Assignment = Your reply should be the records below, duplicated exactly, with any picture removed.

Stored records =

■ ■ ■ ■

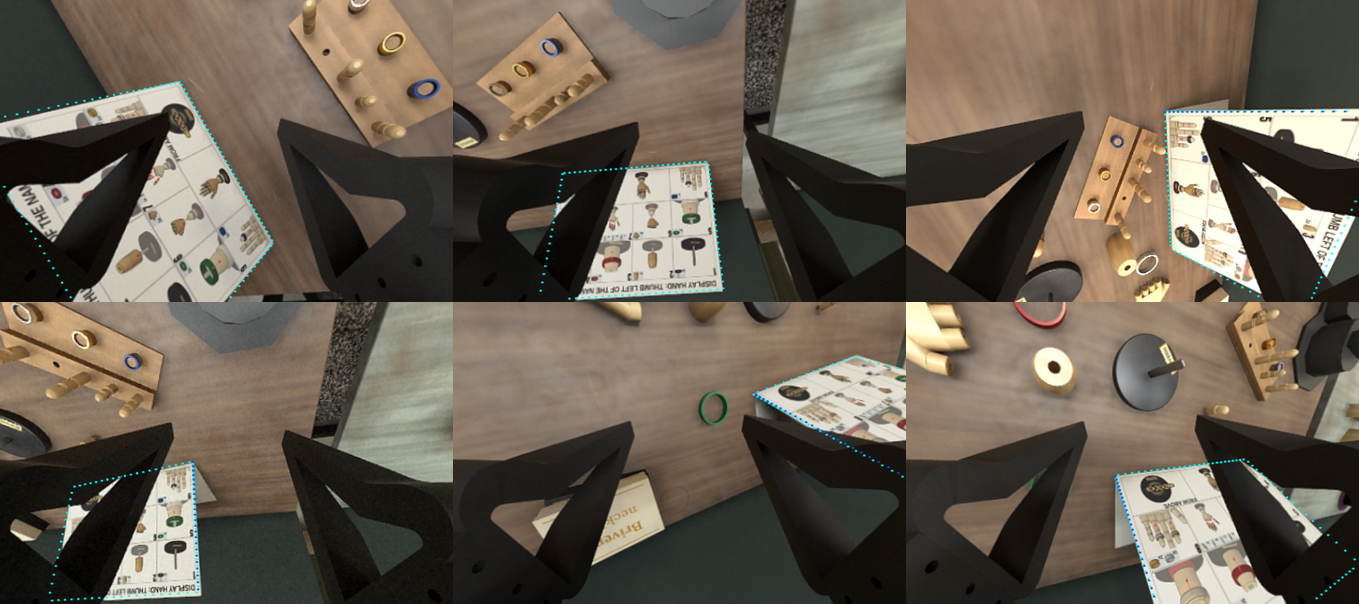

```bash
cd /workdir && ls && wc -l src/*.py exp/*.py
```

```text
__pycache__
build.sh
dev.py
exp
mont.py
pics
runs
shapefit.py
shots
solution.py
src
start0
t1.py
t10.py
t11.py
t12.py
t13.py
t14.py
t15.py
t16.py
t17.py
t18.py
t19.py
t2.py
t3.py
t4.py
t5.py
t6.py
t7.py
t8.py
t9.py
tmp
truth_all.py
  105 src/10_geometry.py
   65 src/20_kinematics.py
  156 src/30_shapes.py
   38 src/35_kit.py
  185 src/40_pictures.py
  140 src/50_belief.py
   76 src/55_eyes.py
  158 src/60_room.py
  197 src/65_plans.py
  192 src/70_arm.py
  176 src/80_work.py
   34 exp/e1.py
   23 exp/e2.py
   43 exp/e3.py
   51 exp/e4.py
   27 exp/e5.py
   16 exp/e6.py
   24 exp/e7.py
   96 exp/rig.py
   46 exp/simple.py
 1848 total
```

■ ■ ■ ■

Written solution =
```bash
cd /workdir && ls && wc -l src/*.py exp/*.py
```

```text
__pycache__
build.sh
dev.py
exp
mont.py
pics
runs
shapefit.py
shots
solution.py
src
start0
t1.py
t10.py
t11.py
t12.py
t13.py
t14.py
t15.py
t16.py
t17.py
t18.py
t19.py
t2.py
t3.py
t4.py
t5.py
t6.py
t7.py
t8.py
t9.py
tmp
truth_all.py
  105 src/10_geometry.py
   65 src/20_kinematics.py
  156 src/30_shapes.py
   38 src/35_kit.py
  185 src/40_pictures.py
  140 src/50_belief.py
   76 src/55_eyes.py
  158 src/60_room.py
  197 src/65_plans.py
  192 src/70_arm.py
  176 src/80_work.py
   34 exp/e1.py
   23 exp/e2.py
   43 exp/e3.py
   51 exp/e4.py
   27 exp/e5.py
   16 exp/e6.py
   24 exp/e7.py
   96 exp/rig.py
   46 exp/simple.py
 1848 total
```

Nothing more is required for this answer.